The drum beat grows louder of oil and gas firms cutting back on their spending, but there are a few caveats.
| A ConocoPhillips worker walks down the Green Mile at the Alpine oil field on the North Slope of Alaska, where it is not planning any new wells in 2010. (Kevin Fujii/Chronicle)
Marathon Oil said it will cut capex by more than 15 percent, from $6 billion to $5 billion.
And BP and ConocoPhillips say they’re scaling back on Alaska’s North Slope. BP will cut its North Slope budget by 15 percent, to $850 million, but will still plan to work on its new $1.5 billion Liberty oil field in the Beaufort Sea.

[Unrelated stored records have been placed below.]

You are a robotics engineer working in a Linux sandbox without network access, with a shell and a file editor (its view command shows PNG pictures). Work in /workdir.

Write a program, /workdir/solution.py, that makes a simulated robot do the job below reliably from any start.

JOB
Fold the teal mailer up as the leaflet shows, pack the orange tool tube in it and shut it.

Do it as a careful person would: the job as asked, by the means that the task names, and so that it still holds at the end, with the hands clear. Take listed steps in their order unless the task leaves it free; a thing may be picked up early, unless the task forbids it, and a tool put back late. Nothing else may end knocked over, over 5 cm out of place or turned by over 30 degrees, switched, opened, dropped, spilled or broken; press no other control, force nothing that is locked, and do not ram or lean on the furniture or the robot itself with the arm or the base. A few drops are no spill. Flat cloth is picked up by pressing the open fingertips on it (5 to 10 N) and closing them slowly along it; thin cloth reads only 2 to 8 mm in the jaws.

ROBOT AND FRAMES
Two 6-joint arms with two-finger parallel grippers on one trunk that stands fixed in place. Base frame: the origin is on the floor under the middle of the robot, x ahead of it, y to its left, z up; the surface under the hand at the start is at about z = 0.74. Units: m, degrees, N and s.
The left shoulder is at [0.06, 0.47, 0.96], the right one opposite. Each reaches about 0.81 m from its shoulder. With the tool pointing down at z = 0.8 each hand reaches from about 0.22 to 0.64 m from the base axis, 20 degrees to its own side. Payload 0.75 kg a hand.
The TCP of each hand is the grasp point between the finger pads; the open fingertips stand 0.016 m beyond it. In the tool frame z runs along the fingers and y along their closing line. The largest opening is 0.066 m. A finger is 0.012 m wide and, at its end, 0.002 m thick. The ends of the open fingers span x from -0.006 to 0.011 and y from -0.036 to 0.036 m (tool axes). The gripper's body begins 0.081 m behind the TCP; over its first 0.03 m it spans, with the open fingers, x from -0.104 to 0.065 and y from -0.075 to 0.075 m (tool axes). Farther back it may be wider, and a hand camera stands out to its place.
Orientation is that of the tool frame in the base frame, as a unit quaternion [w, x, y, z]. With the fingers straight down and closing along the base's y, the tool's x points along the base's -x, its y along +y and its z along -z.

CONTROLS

And Conoco is planning to drill no new exploration wells for the first time in 45 years. But that doesn’t mean they’re standing still :
“Instead, [ConocoPhillips] plans to focus its spending on developing its Chukchi Sea leases and making improvements at the two big oil fields it runs, Kuparuk and Alpine, said Helene Harding, vice president of North Slope operations and development.
“We’re shifting our focus offshore,” she said. Conoco spent more than $500 million last year to obtain its Chukchi leases in federal waters. It is now working on offshore development studies with Shell, which spent $2.1 billion to acquire leases during the same lease sale. Shell hopes to begin drilling on its leases next year.”
The willingness to commit to offshore exploration in Alaska is an interesting move, given all the hassles Shell has faced there in the last few year.
Exxon Mobil, meanwhile, says it is “100 percent” behind developing new wells at Point Thomson on the North Slope, with plans to hire 600 workers for construction at the field 60 miles East of Prudhoe Bay.